It was the first time in my life I ever paid to try-out for a team,” England-born Shamir Mullings half laughed, remembering the day his professional playing career ended. “They said I was good enough to play, but with visa issues, it wouldn’t work.”
We want to make history. Winning Round 2 is priority number 1. We last won a Round 2 match back in 2016. The last time a club from Yonkers won 3 matches in @opencup was in the first edition in 1914. Your support as fans will help bring us to greatness.#WeAreLansdowne pic.twitter.com/AuS3jRSohj
— Lansdowne Yonkers FC (@Lansdownebhoys) March 24, 2023
That was 2021 and Mullings was closer to 30 than 20. The train back to New York from Connecticut, where he’d answered an open call to try out for USL Championship side Hartford Athletic, meandered through the marshlands off the coast of Long Island Sound. The clack-clack of amtrak rails beat out in time with the knowledge, bitter and a little freeing too, that his pro days were over.
“That’s it,” he thought. “I’m done.
That’s when the phone rang.
It was Lansdowne Yonkers, one of the top amateur clubs in New York’s metro area and probably the whole country. Mullings heard about the Bhoys from a close family friend. “He told me there was this team that played up at Tibbets [Brook Park],” and Mullings figured why not give it a shot?
A New Road and Running Things
The club turned into a lifeline for Mullings, as a playing outlet (the 6foot5 No9 is scoring goals again among the first-team’s stable of strikers) and as a professional option beyond the field too. In May of last year, he took on a job as the club’s director of operations.
He was shocked by what he found at Tibbet’s Brook Park. “It was a massive surprise,” Mullings admitted. “There are other ex pros and very, very good players in the amateur scene here. I was, like wow.”
“Over in England, my job was playing,” he said. “Go train in the morning and then you're done.” But his new post – directing a club with a youth program of over 500 kids and 20 travel teams, Little Kickers as young as three years old – was uncharted water.
“It’s all new to me,” laughed Mullings. “To be the director of a club, I could never get that chance in England. It was overwhelming. But I love trying to help kids find their way and being a part of a strong first team so they see something in their lives, and their neighborhood, they can aim for.”
‘New York Don’t Sleep’
Something Mullings found out fast was that amateur soccer in the New York Metro area is competitive. It takes up a lot of time and requires a lot of travel. A prime example was the 2022 Open Cup First Round game in Ocean City, New Jersey. He scored a late tying goal and the winning spot kick in the shootout.
“It was horrible, just horrible,” he chuckles about the frosty, wet weather that night. “It was late and windy and cold and it took us hours to get there – and everything under the sun. And then you win the game and you’ve got to get back on the road and get home because you’ve got work the next day.”
Sean Kelly, the head coach, knows it better than most.

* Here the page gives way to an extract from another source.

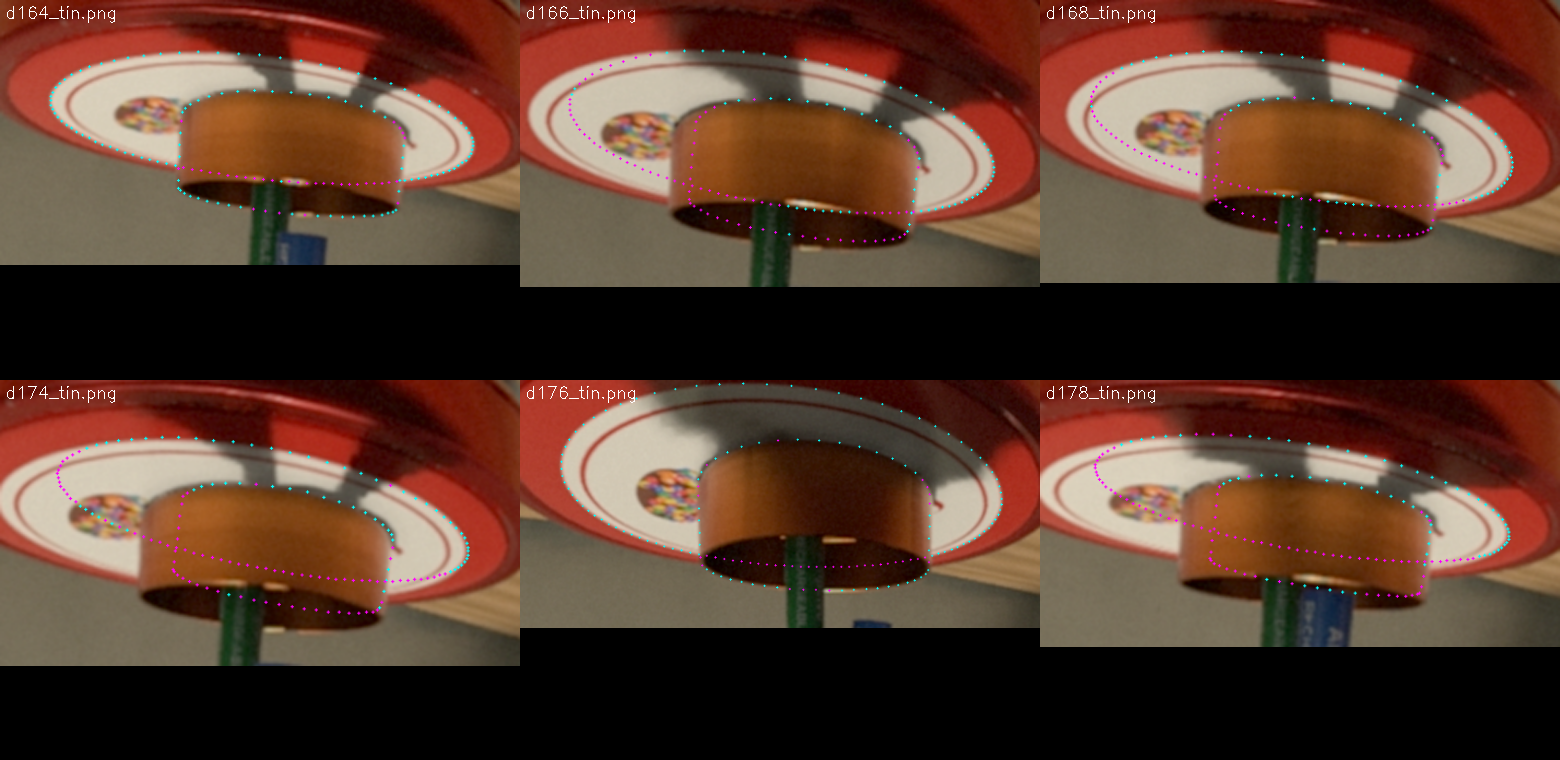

Once a promising academy player at Arsenal, and a full pro in his native Ireland, he took up an offer from Lansdowne Yonkers that brought both work, in the New York City building trades, and high-level play with the club’s first team.
“You’ve got work and life and training to consider – and maybe a mid-week game out in Morristown, New Jersey – it never stops from early in the morning to late at night,” said Kelly who, alongside assistant coach Craig Purcell, reached the Open Cup and won a National Amateur Cup with the club as a player.
“You have to find the time to train and play and coach and travel with all the [academy] kids all over,” added Mullings, happy for the opportunity if worn-out by the demands. “New York don’t sleep – you gotta’ hustle here.”
Open Cup Dreaming Again
Now the men from Yonkers, twice national amateur champions and back for their second-straight Open Cup, have booked a place in a second-straight Second Round. With that comes a chance for all the players, but one that’s particularly poignant for Mullings, coming, as it does, against that very Hartford Athletic pro side that turned down his services two years ago.
“You can never make too much noise,” said Mullings, who recognizes the power of the Open Cup – like the FA Cup in his native England – to offer underdogs their day. “We want to win everything we can and we want to make our noise out on the pitch. A chance to play a pro team is something we aim for – and whatever’s beyond that too.”
No Hard Feelings
There’s no bitterness in Mullings’ telling of his story. He’s happy where he is. But the player in him – the trained competitor with all the ego that lurks there with it – knows what this trip back to Trinity Health Stadium could mean.
It’s not an offer of redemption exactly, as the veteran striker has nothing to prove. It’s not revenge either, but it’s something that lives in between. And anyone who’s been spurned knows precisely the feeling.
At home in Yonkers, he insists his team has “more weapons this year” than they did last. “And the passion is there too,” Mullings added, his young daughter cooing for his attention in the background through the phone line. “Doors open and doors close, but we do this because we love it.”